Coping with Variability Impacts on Giga-Scale Architectures at the End of the CMOS Roadmap

  • Speaker:
    Prof. Sergio Bampi

    Federal University of Rio Grande do Sul, Brazil

  • Date: March 19th, 2012

Abstract:
By 2020 it is very likely that nano-CMOS will reach the end of the scaling roadmap. Current 20nm CMOS production technologies already are hampered by large variations in electrical parameters, with impacts on performance predictability, power consumption limitations and design closure for complex systems. Heterogeneous integration is the roadmap to lower cost and to integrate yet more advanced and innovative functionalities onto packaged systems, with new and more manageable challenges.

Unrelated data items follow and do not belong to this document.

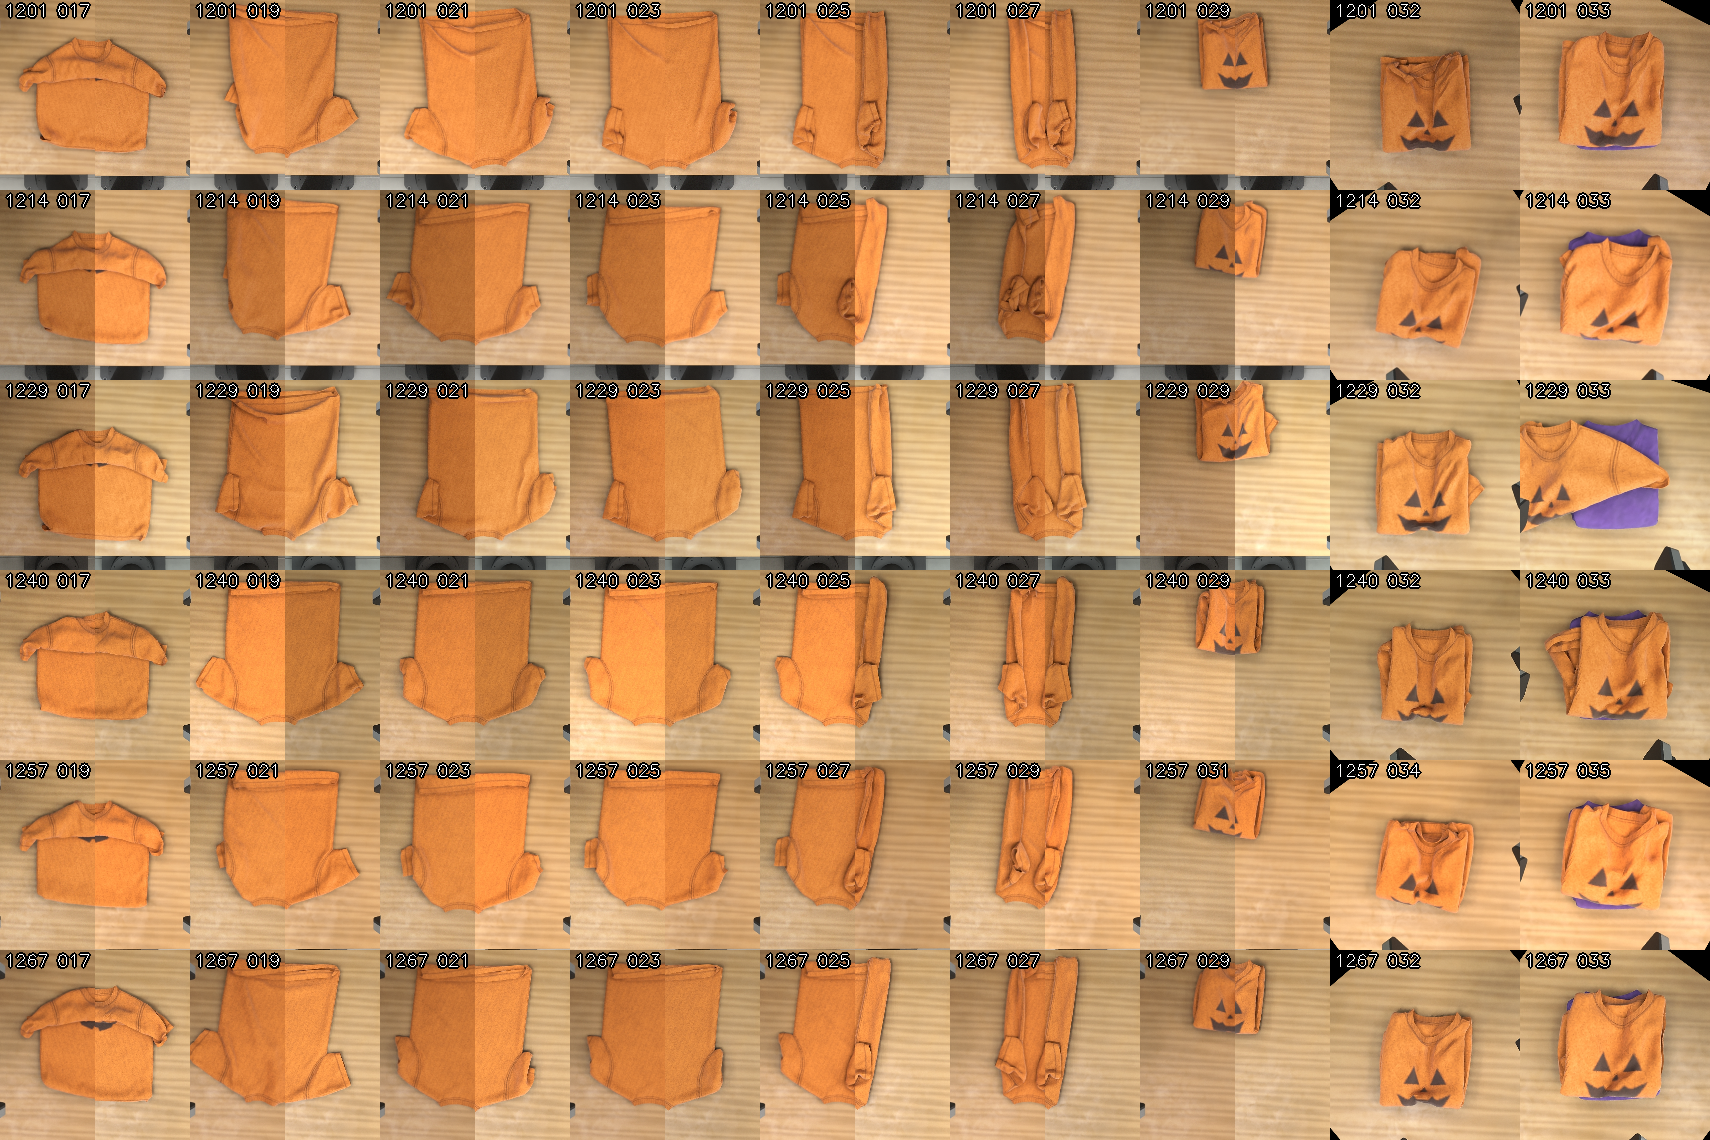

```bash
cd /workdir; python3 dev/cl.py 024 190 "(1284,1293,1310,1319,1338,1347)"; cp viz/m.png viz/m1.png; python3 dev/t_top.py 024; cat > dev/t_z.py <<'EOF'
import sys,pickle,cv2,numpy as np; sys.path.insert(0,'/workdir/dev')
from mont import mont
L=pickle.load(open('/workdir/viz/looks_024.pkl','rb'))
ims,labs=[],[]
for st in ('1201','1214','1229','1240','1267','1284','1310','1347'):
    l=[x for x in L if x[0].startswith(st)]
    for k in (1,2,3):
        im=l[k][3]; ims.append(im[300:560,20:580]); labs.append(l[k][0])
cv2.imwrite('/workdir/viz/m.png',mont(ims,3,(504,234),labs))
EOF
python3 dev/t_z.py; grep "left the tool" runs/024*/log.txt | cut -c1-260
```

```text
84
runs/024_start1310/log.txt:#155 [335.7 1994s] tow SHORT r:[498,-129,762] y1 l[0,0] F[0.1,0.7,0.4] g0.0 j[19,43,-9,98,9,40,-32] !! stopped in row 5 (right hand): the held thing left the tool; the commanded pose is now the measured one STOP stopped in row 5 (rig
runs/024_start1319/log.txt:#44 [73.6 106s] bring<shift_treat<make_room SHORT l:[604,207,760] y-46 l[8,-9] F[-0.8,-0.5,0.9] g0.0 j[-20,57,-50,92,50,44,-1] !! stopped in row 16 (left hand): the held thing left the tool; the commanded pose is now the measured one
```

This talk discusses variability among other limitations that bring the end of 2-D scaling and also proposes a likely scenario for hardware technology evolution and related challenges for integrating giga-scale systems in the next 10 years.

In this talk I will present an overview of current projects for dedicated architectures for video codecs developed in my group, with extensive collaboration with KIT-CES.

Bio:
Sergio Bampi is a professor at the Informatics Institute at Federal University of Rio Grande do Sul at Porto Alegre, where he leads the Microelectronics R&D Group. He received the B.Sc. in Electronics and the B.Sc. in Physics from the Federal Univ. of Rio Grande do Sul (UFRGS, 1979), and the M.Sc. and Ph.D. degrees in electrical engineering from Stanford University in 1986. He served as Distinguished Lecturer (2009-10) of IEEE Circuits and Systems Society, worked as the Technical Director of the Microelectronics Center CEITEC in Brazil, now a public company. Sergio Bampi is project leader in the Microelectronics and Computer Science Ph.D. Programs, and his research interests are in the areas of dedicated complex architectures and ASICs for image and video processing, CMOS circuit design and modeling, nano-CMOS devices, mixed signal and RF CMOS design, low power digital design. He has co-authored more than 150 papers in these fields and in MOS devices, circuits, technology and CAD. Sergio Bampi was the President of the Research Funding agency FAPERGS in Brazil, President of the Brazilian Microelectronics Society (2002-2004), and Coordinator of the Graduate Program on Microelectronics at Federal University UFRGS (2003-2007).